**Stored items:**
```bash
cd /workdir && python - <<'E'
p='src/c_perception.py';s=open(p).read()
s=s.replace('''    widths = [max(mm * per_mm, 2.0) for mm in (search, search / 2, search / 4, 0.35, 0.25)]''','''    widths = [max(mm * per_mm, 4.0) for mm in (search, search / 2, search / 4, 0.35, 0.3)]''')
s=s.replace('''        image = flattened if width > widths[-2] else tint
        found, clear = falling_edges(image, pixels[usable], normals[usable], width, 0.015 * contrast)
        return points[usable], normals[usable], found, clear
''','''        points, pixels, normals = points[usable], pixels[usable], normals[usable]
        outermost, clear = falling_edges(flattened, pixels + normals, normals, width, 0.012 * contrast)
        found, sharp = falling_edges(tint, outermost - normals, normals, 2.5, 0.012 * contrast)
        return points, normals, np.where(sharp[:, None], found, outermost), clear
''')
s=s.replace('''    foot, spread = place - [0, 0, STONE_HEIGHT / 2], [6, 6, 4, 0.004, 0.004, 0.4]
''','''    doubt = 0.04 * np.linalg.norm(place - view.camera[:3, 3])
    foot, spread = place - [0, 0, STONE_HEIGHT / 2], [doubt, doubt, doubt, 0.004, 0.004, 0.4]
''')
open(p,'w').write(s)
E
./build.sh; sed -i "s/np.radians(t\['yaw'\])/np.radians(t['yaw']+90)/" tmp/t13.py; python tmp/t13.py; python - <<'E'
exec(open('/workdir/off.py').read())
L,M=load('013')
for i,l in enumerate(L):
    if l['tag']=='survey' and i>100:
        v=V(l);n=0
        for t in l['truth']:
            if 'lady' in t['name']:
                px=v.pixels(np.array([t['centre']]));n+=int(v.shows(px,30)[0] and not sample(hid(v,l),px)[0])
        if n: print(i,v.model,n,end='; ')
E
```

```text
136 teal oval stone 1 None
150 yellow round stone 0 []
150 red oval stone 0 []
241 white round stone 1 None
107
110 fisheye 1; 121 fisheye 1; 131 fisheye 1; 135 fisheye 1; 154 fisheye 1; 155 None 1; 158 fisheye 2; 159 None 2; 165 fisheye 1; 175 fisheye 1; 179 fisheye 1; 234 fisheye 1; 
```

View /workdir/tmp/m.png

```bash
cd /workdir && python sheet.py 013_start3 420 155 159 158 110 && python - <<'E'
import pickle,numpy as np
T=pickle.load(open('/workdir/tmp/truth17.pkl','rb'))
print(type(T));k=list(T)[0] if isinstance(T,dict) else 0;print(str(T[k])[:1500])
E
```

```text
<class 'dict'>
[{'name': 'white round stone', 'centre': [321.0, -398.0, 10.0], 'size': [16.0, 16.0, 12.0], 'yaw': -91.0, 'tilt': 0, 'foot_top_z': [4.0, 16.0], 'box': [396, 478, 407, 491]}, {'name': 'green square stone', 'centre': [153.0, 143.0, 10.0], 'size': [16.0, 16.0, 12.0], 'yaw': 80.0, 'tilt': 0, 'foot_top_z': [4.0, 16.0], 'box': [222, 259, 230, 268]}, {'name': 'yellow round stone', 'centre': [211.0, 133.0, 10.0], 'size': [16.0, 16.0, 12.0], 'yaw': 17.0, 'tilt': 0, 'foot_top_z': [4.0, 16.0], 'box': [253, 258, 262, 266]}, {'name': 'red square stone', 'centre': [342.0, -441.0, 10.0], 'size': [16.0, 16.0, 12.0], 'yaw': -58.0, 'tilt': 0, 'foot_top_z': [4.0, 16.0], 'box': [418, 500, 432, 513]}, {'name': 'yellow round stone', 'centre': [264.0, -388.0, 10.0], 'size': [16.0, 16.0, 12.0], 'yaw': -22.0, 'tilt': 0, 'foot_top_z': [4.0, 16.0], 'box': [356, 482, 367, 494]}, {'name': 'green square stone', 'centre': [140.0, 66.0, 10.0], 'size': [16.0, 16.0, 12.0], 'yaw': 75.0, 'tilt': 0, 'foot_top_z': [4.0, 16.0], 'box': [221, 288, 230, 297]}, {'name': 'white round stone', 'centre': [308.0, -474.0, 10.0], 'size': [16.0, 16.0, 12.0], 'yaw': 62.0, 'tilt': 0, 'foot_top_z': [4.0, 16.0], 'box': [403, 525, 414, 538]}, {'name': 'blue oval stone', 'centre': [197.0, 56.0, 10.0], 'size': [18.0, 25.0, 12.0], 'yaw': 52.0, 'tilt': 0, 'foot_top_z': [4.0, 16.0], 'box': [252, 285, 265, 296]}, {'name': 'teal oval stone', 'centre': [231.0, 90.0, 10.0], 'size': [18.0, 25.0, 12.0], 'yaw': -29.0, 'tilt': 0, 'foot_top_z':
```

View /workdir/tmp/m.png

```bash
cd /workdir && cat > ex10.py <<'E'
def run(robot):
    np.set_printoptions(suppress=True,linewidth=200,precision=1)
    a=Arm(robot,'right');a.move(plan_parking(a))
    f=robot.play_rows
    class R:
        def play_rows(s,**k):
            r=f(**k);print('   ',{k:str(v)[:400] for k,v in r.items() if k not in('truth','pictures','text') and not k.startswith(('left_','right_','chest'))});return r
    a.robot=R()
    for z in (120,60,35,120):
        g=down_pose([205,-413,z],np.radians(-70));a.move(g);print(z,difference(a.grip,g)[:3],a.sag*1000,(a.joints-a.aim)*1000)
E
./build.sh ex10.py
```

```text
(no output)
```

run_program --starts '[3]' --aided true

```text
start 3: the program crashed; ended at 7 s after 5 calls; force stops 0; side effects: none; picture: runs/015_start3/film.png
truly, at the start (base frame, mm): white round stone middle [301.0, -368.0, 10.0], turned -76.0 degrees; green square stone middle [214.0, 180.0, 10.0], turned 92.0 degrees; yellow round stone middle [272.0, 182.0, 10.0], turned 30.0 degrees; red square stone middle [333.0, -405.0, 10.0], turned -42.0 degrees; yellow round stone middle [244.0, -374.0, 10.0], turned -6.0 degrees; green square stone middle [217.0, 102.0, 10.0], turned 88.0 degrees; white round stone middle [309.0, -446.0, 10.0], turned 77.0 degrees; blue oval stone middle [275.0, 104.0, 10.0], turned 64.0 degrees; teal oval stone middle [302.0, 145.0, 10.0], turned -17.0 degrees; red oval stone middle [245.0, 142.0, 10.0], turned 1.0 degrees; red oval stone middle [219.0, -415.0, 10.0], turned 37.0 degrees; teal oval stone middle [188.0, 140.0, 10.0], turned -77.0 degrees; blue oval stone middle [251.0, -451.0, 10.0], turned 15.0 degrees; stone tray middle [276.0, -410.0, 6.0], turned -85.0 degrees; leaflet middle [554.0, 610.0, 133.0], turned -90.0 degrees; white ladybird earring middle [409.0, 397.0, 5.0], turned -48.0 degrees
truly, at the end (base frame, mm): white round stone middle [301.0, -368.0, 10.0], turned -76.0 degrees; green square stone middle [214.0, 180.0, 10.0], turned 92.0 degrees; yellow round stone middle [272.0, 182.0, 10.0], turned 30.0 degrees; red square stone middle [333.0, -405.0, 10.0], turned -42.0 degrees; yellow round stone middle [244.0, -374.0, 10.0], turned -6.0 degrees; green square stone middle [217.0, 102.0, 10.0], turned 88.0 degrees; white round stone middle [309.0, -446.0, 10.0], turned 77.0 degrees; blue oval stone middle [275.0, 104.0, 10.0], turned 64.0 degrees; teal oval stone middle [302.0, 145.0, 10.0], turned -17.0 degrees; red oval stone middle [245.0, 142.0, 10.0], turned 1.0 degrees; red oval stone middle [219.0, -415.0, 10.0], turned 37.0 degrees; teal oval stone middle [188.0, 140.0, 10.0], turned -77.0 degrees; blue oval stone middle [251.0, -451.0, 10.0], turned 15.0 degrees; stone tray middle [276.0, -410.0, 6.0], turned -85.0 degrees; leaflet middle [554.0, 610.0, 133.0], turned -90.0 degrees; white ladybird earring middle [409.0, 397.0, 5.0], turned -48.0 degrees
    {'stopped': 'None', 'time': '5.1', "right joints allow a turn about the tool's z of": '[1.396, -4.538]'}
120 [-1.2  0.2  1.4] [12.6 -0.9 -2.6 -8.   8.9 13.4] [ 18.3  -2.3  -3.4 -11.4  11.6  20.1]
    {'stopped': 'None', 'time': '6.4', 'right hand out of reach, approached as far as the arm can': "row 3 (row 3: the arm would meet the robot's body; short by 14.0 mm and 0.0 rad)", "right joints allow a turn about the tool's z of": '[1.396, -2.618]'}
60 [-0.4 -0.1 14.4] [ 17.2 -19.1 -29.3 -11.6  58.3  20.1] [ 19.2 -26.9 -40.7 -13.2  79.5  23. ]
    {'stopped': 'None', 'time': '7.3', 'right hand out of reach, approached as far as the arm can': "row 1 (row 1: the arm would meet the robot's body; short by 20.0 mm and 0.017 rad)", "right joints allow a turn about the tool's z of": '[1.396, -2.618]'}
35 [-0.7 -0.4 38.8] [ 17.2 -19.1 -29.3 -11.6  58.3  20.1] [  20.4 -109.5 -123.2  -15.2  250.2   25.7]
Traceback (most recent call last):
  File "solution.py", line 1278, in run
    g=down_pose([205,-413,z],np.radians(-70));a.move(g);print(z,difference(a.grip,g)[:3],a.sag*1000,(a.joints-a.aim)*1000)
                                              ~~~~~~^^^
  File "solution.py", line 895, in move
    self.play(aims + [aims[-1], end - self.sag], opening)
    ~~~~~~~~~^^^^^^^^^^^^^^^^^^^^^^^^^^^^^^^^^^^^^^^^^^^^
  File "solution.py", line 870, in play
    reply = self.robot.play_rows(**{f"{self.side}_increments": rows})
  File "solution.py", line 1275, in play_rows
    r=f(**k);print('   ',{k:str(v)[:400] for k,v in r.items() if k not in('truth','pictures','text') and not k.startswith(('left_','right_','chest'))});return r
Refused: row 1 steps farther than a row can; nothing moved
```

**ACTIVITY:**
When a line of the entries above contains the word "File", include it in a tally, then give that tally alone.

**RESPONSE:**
4